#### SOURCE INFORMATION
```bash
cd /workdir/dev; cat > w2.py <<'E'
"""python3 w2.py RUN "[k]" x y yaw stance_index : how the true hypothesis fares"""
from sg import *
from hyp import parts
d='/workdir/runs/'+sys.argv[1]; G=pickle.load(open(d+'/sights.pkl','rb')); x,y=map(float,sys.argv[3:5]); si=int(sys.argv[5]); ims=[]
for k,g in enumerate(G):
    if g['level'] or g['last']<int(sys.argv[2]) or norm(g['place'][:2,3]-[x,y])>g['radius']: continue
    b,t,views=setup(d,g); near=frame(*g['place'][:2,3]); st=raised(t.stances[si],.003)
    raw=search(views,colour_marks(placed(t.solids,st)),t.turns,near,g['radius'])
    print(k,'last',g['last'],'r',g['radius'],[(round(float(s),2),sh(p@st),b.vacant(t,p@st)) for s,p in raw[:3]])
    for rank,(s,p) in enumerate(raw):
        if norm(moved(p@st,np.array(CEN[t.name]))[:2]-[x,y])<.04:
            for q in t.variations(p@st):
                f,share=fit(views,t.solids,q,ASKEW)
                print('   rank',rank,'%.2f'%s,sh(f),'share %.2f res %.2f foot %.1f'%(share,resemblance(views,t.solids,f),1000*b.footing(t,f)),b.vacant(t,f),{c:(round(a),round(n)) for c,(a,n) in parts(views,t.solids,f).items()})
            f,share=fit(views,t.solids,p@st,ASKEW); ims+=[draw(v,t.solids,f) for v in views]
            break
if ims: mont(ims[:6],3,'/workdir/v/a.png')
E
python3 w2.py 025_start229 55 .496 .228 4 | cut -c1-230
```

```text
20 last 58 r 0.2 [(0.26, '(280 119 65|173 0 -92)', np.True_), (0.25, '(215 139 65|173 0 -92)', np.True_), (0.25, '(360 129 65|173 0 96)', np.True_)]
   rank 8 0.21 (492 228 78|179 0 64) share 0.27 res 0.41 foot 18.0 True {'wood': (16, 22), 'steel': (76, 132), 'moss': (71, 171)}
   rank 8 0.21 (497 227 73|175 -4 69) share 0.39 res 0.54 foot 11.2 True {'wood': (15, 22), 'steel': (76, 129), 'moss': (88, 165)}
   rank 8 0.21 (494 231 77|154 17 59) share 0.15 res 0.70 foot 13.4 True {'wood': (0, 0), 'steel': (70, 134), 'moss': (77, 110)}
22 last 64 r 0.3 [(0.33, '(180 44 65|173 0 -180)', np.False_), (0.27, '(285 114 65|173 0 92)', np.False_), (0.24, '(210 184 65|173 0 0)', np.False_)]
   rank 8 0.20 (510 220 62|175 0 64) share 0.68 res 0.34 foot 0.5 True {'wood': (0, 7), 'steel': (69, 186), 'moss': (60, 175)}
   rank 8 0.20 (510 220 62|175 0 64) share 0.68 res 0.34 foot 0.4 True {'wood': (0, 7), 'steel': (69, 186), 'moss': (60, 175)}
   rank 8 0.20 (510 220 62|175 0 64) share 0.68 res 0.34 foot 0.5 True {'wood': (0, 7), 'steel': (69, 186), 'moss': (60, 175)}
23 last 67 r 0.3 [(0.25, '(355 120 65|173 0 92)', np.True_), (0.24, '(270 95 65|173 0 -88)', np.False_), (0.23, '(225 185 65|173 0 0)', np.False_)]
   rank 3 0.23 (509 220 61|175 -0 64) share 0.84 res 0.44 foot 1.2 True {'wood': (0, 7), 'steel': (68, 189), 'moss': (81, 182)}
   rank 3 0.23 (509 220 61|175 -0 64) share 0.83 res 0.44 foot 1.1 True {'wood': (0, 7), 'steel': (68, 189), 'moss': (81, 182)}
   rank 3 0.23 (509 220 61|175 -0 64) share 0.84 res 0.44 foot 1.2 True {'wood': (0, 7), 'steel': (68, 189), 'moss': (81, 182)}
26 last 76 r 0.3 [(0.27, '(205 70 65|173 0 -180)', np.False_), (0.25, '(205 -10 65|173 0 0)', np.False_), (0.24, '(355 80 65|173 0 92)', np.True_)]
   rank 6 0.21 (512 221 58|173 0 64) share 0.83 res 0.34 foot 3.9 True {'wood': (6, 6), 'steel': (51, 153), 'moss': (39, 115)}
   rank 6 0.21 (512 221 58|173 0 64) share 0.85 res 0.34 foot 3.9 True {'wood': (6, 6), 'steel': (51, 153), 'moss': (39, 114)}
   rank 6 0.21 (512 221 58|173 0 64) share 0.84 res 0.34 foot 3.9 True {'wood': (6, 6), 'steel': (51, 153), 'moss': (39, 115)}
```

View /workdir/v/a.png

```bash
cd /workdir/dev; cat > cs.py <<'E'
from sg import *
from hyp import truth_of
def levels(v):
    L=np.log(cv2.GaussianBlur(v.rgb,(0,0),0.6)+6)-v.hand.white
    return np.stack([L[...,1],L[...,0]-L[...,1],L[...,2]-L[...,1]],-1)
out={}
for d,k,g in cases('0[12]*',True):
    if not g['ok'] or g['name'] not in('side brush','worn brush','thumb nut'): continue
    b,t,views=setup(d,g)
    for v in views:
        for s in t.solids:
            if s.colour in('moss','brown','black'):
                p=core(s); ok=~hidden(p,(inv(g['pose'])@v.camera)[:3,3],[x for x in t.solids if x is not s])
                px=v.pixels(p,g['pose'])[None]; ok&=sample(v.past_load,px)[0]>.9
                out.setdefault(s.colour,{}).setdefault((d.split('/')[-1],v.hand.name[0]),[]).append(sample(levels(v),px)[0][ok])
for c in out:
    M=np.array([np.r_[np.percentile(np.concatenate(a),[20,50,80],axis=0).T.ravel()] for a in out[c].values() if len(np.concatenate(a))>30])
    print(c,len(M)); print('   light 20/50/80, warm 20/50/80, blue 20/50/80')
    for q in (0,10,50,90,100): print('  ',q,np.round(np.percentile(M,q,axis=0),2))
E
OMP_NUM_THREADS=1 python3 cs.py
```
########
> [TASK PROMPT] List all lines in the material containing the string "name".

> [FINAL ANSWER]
        if norm(moved(p@st,np.array(CEN[t.name]))[:2]-[x,y])<.04:
    if not g['ok'] or g['name'] not in('side brush','worn brush','thumb nut'): continue
                out.setdefault(s.colour,{}).setdefault((d.split('/')[-1],v.hand.name[0]),[]).append(sample(levels(v),px)[0][ok])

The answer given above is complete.